NFL Combine 2015: Where Top Prospects Get Tinder-ized

It’s possible that Jameis Winston is overweight, and it’s possible that the whole thing was an unfortunate camera trick. Either way, this became an actual storyline that required an actual refutation from an actual quarterback guru named George Whitfield, after a photo surfaced last weekend of a puffed-up Winston with (seriously) a leash around his waist.
All of which means that it is time for yet another NFL scouting combine (after days of player meetings and press conferences, potential draftees take the field Friday in Indianapolis), all of which means that everything you read about professional football for the next few weeks leading up to the draft is about to get even more arbitrary and stupid than it normally is.
There are few events in sports more patently weird than the combine: All those sparsely-clothed aspirants performing for a room full of power brokers can really boil down the discomfiting social and racial undertones of professional football to their essence. But the combine has become more than that; it’s become an exemplar of everything that is ridiculous about modern culture, about our reflexive tendency to find fault with pretty much everything. The combine is all the terribleness of social media writ large; it is a display of the power of innuendo and snap judgment, which is also probably why it’s so difficult to look away from it.
This is not to say that Jameis Winston doesn’t deserve the scrutiny. I can think of few top-tier quarterbacks who have come out of college in the past few years who are more deserving of a careful vetting than Winston. Beyond the rape case that threatened to send him to prison (he was not charged), there was an obvious pattern of baffling immaturity that tamped down his draft status for much of last fall. But then one of those totally arbitrary things happened: The Draft Establishment, such as it is, determined that Winston was a more NFL-ready prospect than Oregon’s Marcus Mariota.
And so this is where we stand heading into the combine: The placid and well-liked quarterback everyone thought would go first, Mariota, has now dropped down to fifth or sixth in mock drafts (in part because he may be too nice), and the “problematic” quarterback who appeared to be almost hopelessly wayward is now projected to be the No. 1 pick in the draft by the Tampa Bay Buccaneers.
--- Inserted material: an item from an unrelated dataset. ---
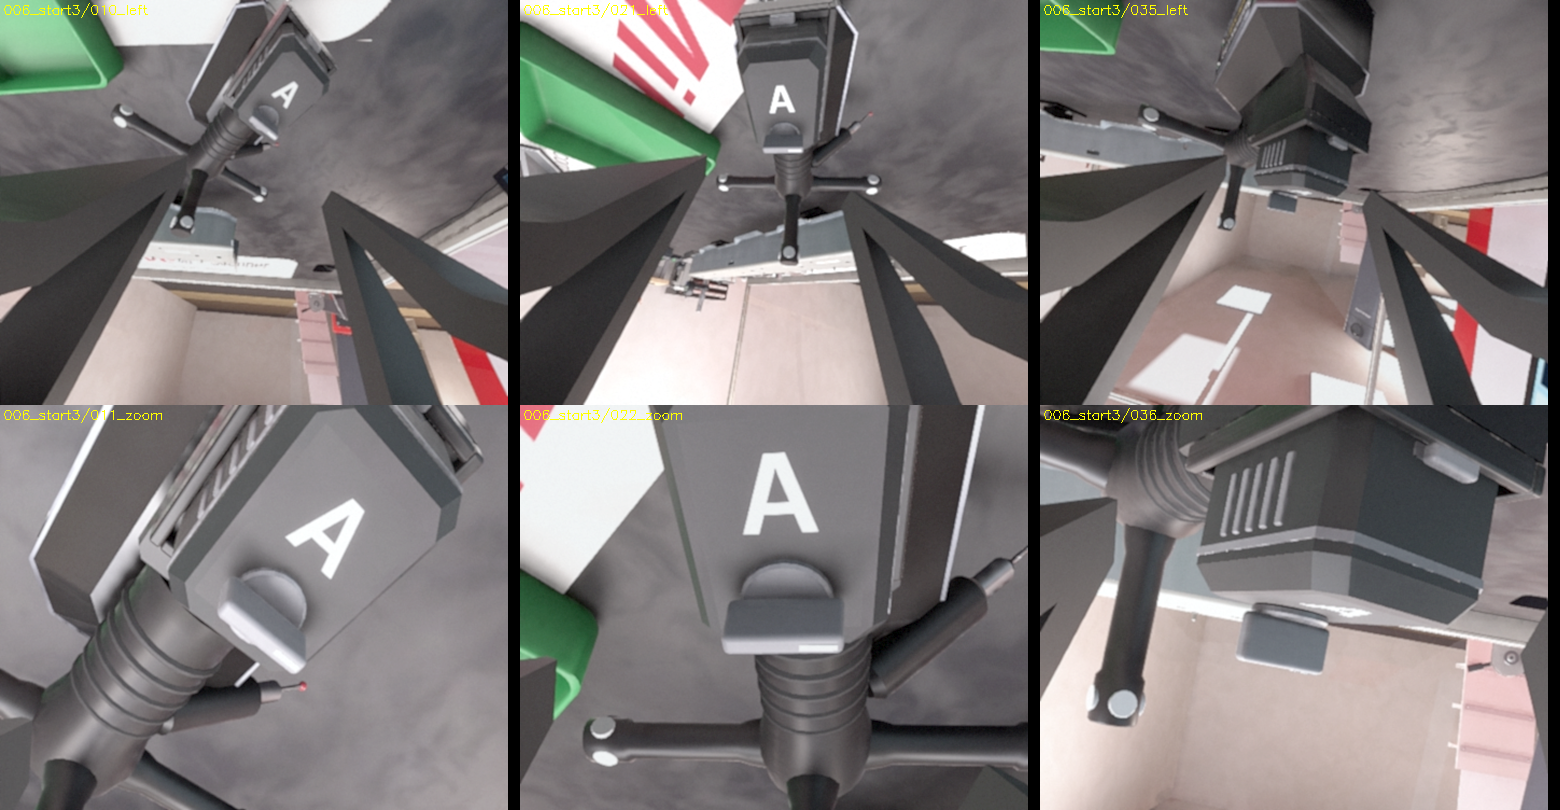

This is subject to change, of course, but everything is subject to change: That’s lesson one of the combine and its aftermath. If someone stumbles in the three-cone drill, his stock could drop precipitously. If someone sprints across 40 yards of artificial turf in particularly good time, his stock could skyrocket. It is all a matter of perception, and over the next few weeks, there is no escaping the toxicity of the process.
“Some things never really change,” wrote CBS Sports’ Jason La Canfora, “especially when it comes to the odious pre-draft process in the NFL, which often remains a slog through negativity, a slow trudge through the lowest-common denominator of anonymous character assassinations of 20-year-old kids and thinly-veiled racism.”
In fact, I wonder if these perceptions become self-fulfilling prophecies. (Certainly, in the era before black quarterbacks were taken seriously, they did.) I wonder how it affects a 20-year-old whose spent his entire career being told he’s better than the majority of his peers, when suddenly he’s being told that he is deficient in some central aspect of football he’d never pondered before. I wonder if the negativity of the process actually winds up affecting the process itself, on both sides; if scouts are so paranoid of making mistakes that they actively seek out negativity, and if young athletes are so thrown by the process that they wind up getting stuck in patterns they can’t escape.
And I guess this is why the combine remains so fascinating: Because it feels like a metaphor for the thorny and harrowing social-media culture we now encounter every day. Because it is absurd and often highly inaccurate, and even if we’ve never played a down of football, at least we can all relate to the process of being judged.